Les droits de l’homme doivent passer par ce minimum qu’impose le conflit : la coexistence. La coexistence n’est pas le respect (elle n’en est que la condition extérieure), mais le droit ne vise pas à ce que l’action soit bonne du point de vue de la moralité intérieure. D’ailleurs, combien de crimes ont été commis au nom du devoir sacré ou d’une intention bonne ! Le droit « ne concerne que le rapport extérieur, et à la vérité, pratique, d’une personne à une autre » (D.D. p. 104). Kant nous enseigne ici à ne pas moraliser trop vite les droits de l’homme, sans quoi nous manquons leur dimension proprement politique : les droit des conflits. Parler de « guerre punitive » est pour Kant une absurdité monstrueuse, et il n’y a pas de sentiment que la cause ou l’intention est juste qui puisse justifier une guerre d’extermination. Il faut aussi refuser, non pour des raisons morales mais d’abord pour des raisons politiques, les moyens perfides (assassinats, francs-tireurs, etc.) qui déshonorent les conflits et qui détruisent la confiance en une paix possible. C’est précisément le mensonge du terrorisme (mensonge favorisé par les media) que de situer le conflit sur un plan de moralité intérieure, qui écrase toute règle des conflits et tout « droit des gens ». Il y a peut être là un sentiment d’équité qui permet de critiquer l’insuffisance du droit légal, mais il ne peut fonder aucun droit. Toutefois, le terrorisme désigne aussi une sorte de loi de nécessité presque physique, là où une force n’a pas d’autre moyen de se faire reconnaître (et c’est la tâche de vérité des médias)[41]. Là encore la nécessité, le besoin extrême, ne fonde aucun droit positif, mais précisément la « réponse » au terrorisme réside dans la reconnaissance d’un conflit entre plusieurs droits qui s’excluent, et dans l’établissement de contraintes extérieures et de règles qui forcent ces droits à coexister. Tant que les droits de l’homme n’ont pas spécifié ces différents aspects du droit des gens, c’est-à-dire du droit des conflits de droits, ils liquident les vrais problèmes.

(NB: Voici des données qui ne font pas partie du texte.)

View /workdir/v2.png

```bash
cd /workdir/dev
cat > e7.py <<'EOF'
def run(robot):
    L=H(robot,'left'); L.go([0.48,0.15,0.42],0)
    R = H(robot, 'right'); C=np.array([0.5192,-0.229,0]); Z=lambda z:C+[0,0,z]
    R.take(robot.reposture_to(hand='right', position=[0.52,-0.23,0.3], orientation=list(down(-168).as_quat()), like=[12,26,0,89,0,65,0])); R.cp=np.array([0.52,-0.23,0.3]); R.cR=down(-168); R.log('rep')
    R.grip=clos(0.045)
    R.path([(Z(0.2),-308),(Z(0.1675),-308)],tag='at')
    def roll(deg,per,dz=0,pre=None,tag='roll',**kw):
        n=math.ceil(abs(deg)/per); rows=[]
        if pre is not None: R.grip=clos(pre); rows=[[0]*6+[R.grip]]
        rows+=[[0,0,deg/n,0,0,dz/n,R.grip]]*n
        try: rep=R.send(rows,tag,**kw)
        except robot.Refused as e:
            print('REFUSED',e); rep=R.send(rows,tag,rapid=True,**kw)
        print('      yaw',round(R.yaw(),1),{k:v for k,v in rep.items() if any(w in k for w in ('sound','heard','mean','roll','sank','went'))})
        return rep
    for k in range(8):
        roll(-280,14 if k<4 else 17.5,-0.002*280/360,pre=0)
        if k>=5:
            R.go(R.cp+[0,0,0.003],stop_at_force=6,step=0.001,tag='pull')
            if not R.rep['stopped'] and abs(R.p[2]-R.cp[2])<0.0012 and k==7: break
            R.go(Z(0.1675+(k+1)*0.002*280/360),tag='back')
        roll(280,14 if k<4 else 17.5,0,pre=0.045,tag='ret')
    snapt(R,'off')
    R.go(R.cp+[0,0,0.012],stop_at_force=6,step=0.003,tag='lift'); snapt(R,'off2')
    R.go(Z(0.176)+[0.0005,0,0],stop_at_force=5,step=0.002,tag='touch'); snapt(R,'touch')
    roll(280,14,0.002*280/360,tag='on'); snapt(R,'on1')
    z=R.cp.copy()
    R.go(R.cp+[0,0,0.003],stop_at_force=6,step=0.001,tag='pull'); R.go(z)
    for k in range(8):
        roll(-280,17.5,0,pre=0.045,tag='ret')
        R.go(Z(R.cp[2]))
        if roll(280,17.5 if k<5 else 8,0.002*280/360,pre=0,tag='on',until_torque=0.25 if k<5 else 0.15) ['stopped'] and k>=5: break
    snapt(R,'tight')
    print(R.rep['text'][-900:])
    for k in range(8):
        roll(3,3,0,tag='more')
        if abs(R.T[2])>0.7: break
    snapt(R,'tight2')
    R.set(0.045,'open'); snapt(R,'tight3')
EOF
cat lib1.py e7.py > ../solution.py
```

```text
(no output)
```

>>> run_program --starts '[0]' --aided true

La tension constitutive des droits de l’homme

Nous nous réservons encore un autre aspect de ces questions, par lesquelles le consentement au droit de l’autre, la coexistence et le respect, se rapportent à une « universalisation possible » et à la problématique de l’universalité et de la singularité (irréductible à la problématique « éthique ou politique »). Mais nous pouvons déjà rassembler un certain nombre de résultats. D’abord, comme Ricœur l’a montré (Cf. Autres Temps n° 5), les rapports entre éthique et politique ne s’éclairent bien que par rapport à une sphère de contraintes objectives économiques, démographiques, géographiques). Ensuite les droits de l’homme articulent la tension entre une fonction positive de fondation de la rationalité politique (coextensive à l’éthique), et une fonction critique de limitation des abus de pouvoir, abus qui sont le plus souvent liés à une synthèse hâtive du moral et du politique, car les pires passions du pouvoir sont liées à ce rêve[42]. Il ne faut jamais lâcher cette tension quand on parle des droits de l’homme.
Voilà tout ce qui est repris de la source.